Let us know how those ceramics treat you. We've been using Pulse Start Metal Halide Bulbs in a 6.4K temp in four of our six metal halide lamps in veg. I use Hortilux Daylight Blue in the other two. We've been thinking of trying the Pulse Starts in a 3K temp for the bloom room. I've heard of people doing this and getting results similar to 2 HPS/1 MH settups. My favorite blooming light has always been 2 HPS and 1 MH oin a Sun Circle Light Mover. The only problem is that you have to design your whole grow around the dimmensions of those light movers. AND, a circle isn't the most efficient use of space, is it?

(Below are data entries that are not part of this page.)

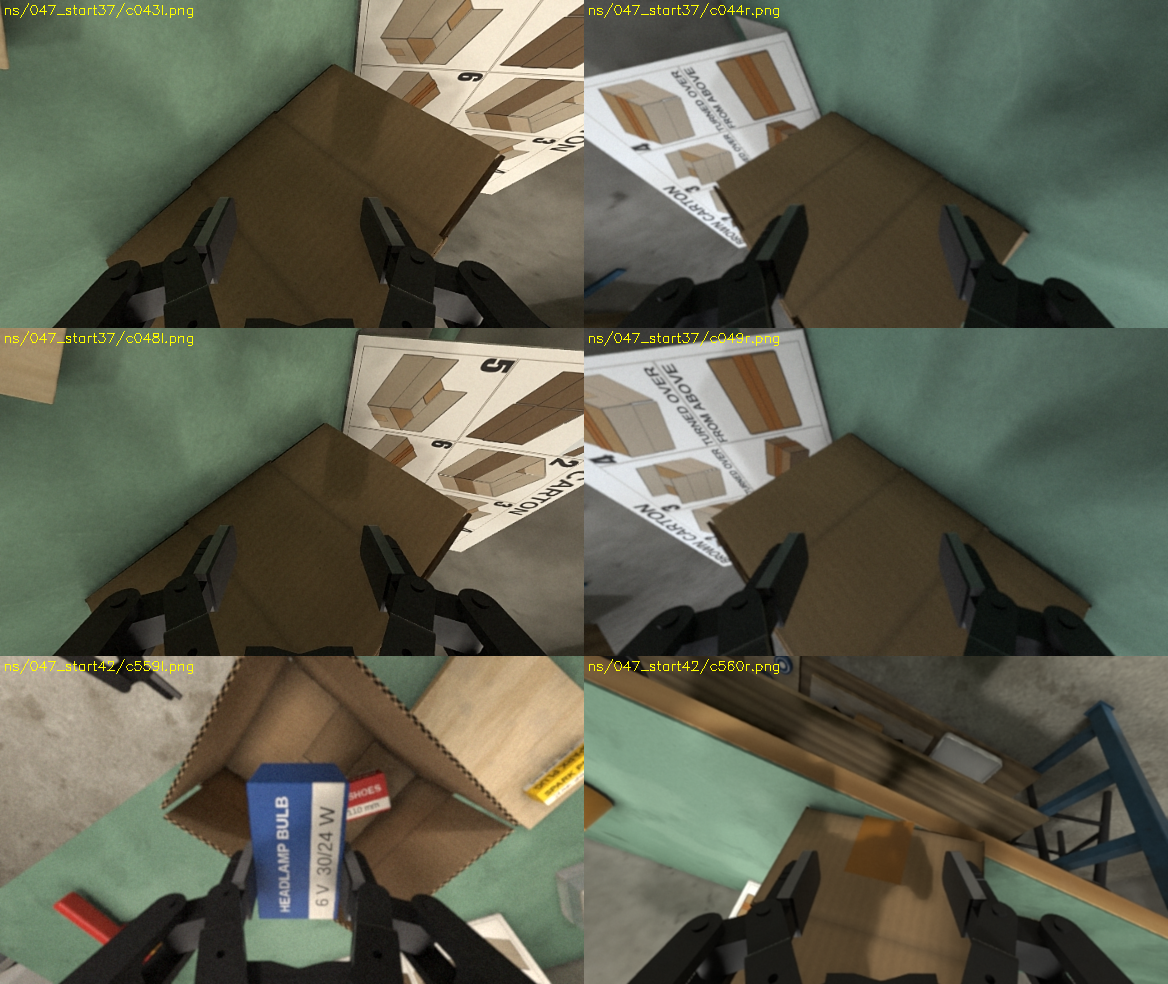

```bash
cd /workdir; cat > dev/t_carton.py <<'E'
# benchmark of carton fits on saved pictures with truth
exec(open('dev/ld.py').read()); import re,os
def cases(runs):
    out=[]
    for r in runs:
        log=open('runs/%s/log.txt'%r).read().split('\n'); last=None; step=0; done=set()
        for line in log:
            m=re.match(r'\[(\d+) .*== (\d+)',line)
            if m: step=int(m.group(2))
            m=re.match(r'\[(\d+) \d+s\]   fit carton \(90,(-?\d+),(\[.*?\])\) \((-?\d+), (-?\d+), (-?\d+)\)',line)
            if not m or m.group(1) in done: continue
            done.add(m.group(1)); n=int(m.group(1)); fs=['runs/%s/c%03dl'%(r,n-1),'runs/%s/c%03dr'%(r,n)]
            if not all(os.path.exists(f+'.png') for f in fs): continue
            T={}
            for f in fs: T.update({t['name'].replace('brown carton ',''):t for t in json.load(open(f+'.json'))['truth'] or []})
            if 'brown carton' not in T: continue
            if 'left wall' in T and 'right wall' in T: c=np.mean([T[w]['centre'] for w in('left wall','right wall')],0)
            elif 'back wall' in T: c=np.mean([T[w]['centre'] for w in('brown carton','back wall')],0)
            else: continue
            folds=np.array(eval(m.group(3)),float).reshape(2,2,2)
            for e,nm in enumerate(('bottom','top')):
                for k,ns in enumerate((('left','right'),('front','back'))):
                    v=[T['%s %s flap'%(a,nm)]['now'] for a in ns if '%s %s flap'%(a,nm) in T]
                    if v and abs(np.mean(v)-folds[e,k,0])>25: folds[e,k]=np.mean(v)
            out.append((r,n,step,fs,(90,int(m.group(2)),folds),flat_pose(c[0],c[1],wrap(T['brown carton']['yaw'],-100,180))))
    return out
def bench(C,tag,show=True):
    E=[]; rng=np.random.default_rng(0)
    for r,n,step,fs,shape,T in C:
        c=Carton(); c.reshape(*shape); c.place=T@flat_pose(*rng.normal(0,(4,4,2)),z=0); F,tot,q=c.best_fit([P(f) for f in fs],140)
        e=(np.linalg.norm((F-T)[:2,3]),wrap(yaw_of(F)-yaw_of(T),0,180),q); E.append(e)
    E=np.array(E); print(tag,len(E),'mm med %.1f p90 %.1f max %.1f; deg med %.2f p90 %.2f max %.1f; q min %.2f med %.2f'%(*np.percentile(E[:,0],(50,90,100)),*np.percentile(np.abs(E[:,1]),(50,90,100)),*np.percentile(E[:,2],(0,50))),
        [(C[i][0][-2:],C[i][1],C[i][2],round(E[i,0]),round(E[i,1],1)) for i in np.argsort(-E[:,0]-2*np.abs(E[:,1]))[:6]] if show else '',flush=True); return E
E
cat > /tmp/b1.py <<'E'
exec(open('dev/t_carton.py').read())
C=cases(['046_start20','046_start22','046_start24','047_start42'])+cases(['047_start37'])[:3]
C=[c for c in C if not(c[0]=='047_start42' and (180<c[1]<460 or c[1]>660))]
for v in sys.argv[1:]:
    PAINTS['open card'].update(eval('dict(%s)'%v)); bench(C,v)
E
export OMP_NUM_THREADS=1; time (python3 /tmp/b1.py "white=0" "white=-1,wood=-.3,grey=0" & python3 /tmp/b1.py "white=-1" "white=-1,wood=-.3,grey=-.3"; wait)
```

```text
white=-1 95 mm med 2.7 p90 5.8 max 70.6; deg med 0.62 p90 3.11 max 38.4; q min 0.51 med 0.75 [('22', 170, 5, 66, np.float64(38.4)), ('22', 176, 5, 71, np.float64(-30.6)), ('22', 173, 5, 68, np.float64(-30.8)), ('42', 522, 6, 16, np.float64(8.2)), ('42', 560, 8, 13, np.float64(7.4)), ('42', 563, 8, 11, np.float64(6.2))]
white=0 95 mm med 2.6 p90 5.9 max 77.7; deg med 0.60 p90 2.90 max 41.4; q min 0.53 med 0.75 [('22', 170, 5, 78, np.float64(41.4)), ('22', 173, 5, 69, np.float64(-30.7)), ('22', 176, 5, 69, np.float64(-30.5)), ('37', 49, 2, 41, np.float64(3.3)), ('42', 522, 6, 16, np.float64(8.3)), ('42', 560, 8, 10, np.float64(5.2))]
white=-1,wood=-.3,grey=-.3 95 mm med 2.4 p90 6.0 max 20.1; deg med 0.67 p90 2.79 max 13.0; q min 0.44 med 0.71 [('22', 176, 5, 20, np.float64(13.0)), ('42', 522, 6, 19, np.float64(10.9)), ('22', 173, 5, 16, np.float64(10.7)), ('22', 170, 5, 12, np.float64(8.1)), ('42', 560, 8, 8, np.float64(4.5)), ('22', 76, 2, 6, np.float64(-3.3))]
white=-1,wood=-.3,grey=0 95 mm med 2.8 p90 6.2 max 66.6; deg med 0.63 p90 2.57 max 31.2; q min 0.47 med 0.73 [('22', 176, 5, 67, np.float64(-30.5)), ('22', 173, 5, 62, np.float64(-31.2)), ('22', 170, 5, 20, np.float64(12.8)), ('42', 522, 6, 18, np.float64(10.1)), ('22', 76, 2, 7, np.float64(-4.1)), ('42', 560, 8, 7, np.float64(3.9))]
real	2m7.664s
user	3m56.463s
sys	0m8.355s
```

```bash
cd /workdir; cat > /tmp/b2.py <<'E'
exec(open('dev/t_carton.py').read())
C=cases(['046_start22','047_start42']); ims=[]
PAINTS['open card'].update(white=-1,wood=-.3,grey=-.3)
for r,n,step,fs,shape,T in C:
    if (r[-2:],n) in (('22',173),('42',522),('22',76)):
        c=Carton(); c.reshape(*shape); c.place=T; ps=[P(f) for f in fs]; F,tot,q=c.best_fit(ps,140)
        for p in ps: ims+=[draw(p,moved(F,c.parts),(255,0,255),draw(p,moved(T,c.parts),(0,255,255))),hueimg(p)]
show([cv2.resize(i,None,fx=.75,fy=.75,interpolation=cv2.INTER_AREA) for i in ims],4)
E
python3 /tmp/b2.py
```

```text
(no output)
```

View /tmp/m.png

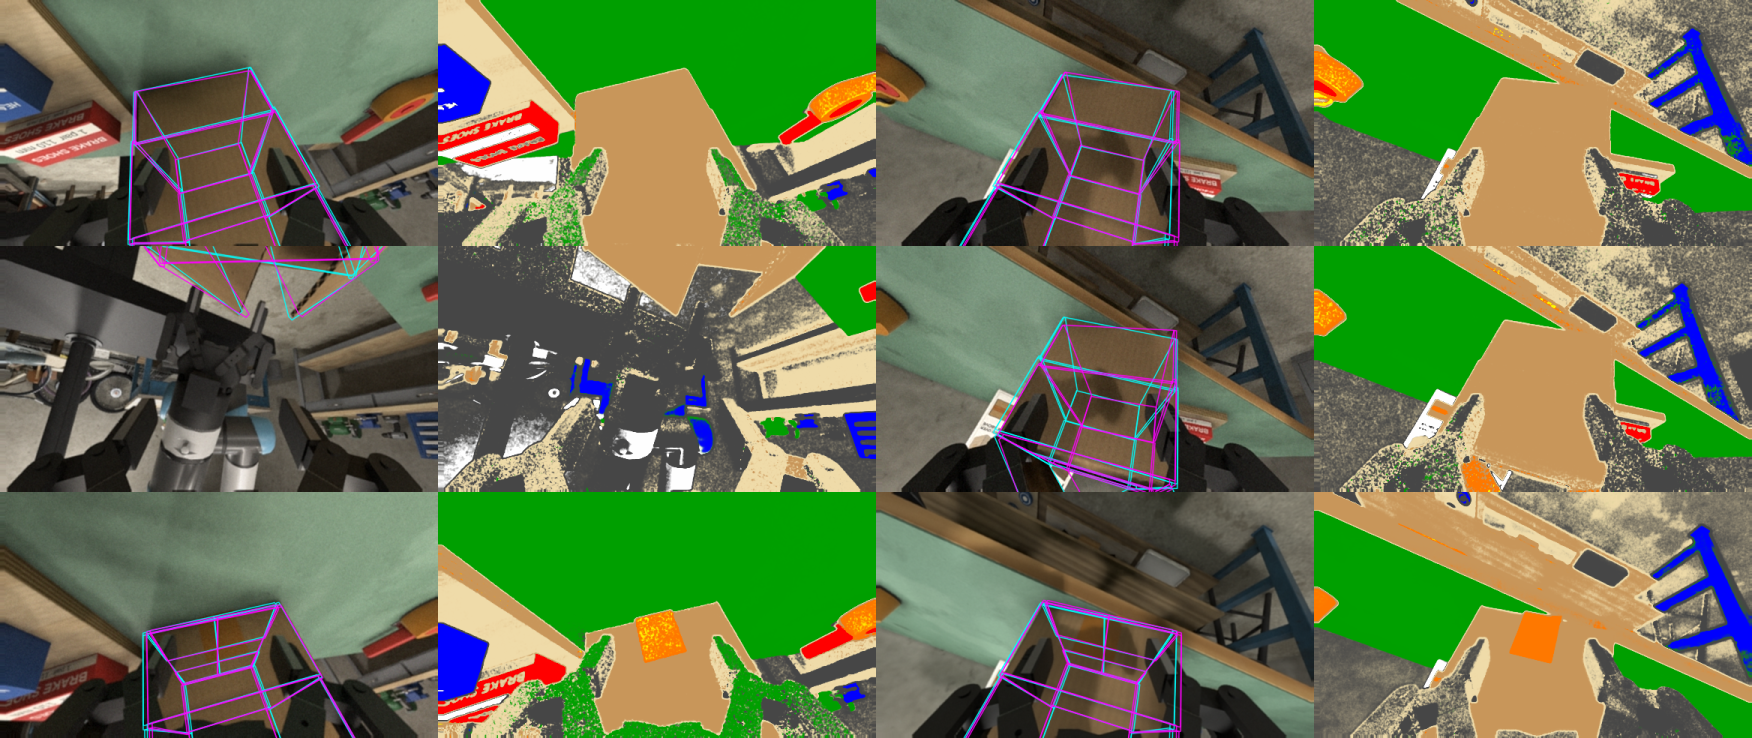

In the end, I'm pretty happy with the blue enhanced HPS bulbs. I've enjoyed the Horti for years with Mag ballasts, and now use the Digilux with great results. I know that the 2HPS/1MH combo would yield a little more, but not enough to be worth the spacing limitations.

Yes, Wood...penetration will be a huge issue with the inductive lights. Penetration is why I have refused to switch to 600's when many people have done so with good results. The Laughgani is so dense, that even small plants would need alot of light. The plant itself also seems to tolerate more light than the Bubbas. Growing large plants like we do, I'm not sure whether or not the inductive lights will do the job. Oh well, this is why we're going to test em.

We are considering expanding the bloom room into sheds in the main warehouse. I'm thinking a circle of DWC buckets around 2 - 1000 watt vertical lights. We would both veg and bloom in the little sheds. I'm thinking of using a circle of 6 x 6 x 6 wire mesh to train the plants onto. We are greedy.
 

TheLastWood

Well-Known Member
That sounds like an awesome idea. I just saw a really cool pic of a plant trained up a verticle screen vertibare in the nesw thread "mutated or sculpted plant game" (I think that's the title)

I'm thinking about starting scrog. I lke lst but something captivating about a scrog.